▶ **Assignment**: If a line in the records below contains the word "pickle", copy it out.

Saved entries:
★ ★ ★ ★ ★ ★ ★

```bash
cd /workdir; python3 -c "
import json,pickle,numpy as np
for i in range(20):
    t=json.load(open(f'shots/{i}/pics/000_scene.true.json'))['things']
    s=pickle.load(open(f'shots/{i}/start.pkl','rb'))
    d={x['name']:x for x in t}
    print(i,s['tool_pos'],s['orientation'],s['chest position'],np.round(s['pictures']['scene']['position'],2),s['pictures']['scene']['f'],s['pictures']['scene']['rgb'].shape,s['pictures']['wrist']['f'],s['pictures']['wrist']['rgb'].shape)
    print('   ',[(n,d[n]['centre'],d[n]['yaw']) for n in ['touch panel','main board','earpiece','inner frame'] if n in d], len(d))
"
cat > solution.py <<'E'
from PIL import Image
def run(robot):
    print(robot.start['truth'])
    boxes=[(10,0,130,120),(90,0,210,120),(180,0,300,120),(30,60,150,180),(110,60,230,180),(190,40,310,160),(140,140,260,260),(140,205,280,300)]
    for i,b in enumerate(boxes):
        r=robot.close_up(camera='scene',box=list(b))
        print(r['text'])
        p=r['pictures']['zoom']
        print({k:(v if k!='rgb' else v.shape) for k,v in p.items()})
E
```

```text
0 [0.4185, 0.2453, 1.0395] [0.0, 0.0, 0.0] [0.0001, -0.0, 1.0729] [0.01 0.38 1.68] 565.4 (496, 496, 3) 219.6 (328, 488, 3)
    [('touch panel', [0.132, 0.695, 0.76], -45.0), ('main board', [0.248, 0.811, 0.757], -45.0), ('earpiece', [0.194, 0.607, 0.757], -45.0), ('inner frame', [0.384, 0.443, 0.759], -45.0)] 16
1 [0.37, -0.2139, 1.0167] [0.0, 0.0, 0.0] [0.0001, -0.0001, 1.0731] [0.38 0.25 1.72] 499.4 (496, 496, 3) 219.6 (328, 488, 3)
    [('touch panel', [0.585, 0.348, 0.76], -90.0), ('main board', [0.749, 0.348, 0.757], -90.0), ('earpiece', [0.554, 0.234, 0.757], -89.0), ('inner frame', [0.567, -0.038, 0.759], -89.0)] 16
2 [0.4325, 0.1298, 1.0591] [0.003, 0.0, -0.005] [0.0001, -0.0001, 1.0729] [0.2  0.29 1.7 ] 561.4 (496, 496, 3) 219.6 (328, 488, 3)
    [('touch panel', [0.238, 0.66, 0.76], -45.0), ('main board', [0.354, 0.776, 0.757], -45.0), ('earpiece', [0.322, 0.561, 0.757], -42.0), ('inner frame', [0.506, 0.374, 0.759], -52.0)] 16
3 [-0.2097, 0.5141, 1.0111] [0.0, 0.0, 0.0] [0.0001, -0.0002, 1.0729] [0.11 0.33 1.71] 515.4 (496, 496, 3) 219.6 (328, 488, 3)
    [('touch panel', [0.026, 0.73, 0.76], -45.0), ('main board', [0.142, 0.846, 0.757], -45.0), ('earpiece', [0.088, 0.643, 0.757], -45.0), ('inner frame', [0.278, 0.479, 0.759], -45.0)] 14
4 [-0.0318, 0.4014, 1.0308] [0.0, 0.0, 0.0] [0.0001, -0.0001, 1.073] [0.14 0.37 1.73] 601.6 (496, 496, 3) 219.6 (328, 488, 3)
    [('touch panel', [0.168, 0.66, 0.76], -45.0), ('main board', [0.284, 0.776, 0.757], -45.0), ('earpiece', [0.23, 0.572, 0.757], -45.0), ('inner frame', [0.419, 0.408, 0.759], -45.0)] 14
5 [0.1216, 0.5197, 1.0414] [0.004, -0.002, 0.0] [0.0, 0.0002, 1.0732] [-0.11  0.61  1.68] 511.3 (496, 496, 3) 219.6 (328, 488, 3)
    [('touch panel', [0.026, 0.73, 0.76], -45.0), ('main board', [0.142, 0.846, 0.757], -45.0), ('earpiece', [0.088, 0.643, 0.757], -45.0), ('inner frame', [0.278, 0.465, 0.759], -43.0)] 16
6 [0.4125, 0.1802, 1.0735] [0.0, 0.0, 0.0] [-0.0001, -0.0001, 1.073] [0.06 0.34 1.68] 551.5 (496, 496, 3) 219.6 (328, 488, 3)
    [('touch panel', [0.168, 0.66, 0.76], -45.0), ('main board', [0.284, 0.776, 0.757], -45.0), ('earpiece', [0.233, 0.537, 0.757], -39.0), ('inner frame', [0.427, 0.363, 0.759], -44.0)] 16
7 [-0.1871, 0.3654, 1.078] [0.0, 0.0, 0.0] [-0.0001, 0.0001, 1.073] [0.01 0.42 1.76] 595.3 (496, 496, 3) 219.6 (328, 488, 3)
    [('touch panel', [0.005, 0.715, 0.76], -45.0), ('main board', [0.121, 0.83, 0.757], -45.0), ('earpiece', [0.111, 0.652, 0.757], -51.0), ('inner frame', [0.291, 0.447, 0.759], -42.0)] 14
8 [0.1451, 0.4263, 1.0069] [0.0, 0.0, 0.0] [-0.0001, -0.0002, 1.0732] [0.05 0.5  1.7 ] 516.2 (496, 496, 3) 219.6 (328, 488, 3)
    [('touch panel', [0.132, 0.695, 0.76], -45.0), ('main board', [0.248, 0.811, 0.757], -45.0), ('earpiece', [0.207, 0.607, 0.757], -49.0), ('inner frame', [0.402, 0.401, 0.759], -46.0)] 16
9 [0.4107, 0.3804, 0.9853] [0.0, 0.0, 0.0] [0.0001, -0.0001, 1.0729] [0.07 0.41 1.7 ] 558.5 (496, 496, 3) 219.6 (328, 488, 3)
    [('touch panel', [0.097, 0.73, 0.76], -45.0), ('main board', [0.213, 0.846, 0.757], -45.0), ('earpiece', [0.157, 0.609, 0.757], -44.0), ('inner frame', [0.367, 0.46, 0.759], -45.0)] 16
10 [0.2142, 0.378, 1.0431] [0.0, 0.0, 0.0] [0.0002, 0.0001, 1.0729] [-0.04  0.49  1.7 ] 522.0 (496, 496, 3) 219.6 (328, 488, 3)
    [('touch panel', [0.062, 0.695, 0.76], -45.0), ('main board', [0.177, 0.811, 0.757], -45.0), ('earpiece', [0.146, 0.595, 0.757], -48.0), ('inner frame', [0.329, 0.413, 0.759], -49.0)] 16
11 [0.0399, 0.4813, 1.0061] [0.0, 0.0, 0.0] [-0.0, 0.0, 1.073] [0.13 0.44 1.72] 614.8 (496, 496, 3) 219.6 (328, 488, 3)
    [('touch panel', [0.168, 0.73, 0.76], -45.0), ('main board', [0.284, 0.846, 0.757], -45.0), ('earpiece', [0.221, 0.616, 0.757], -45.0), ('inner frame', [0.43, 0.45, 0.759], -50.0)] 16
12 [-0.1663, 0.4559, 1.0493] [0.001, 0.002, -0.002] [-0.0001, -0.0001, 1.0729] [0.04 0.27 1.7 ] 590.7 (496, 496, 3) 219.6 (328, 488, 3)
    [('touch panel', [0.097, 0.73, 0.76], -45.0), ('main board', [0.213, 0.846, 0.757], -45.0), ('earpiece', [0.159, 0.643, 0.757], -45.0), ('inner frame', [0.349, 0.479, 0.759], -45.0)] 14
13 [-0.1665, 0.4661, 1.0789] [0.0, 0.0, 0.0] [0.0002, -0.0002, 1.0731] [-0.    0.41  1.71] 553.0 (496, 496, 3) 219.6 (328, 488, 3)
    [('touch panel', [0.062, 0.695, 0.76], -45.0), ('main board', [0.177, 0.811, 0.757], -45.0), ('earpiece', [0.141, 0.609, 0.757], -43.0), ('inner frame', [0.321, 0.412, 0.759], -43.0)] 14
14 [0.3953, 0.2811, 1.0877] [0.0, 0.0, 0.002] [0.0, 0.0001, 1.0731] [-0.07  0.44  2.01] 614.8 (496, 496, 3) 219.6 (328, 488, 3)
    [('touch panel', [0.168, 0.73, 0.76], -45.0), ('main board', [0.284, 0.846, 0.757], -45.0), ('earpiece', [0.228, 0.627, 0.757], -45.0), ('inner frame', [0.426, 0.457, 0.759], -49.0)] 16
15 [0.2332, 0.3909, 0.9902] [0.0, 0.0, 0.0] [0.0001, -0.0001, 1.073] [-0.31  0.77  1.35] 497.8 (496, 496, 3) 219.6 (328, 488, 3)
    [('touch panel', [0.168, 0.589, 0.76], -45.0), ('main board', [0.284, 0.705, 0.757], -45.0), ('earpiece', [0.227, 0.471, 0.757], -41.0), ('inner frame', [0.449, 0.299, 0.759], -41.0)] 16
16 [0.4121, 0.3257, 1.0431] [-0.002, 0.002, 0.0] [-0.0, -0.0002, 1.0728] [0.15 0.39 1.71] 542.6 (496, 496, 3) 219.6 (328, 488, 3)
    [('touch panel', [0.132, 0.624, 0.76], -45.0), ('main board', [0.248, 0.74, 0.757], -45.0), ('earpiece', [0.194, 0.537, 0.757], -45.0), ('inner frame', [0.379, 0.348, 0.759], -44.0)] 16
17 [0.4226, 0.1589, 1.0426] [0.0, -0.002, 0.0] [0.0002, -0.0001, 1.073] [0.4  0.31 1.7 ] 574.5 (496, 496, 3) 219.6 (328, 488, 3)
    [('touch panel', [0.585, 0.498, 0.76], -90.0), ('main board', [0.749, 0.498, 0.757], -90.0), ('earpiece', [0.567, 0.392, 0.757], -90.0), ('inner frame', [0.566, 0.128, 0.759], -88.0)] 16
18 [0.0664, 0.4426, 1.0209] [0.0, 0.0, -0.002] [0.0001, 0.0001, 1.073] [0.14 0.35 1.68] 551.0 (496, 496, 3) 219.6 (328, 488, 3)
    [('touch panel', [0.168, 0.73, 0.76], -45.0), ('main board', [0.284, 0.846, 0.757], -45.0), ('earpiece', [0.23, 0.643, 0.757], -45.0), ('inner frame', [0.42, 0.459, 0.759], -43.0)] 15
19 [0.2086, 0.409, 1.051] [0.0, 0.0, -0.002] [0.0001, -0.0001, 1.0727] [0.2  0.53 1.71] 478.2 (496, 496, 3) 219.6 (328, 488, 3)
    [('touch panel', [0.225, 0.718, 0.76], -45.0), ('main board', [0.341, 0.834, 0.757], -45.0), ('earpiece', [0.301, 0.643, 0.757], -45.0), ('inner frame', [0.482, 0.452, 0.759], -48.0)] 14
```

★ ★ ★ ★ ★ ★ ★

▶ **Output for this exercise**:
import json,pickle,numpy as np
    s=pickle.load(open(f'shots/{i}/start.pkl','rb'))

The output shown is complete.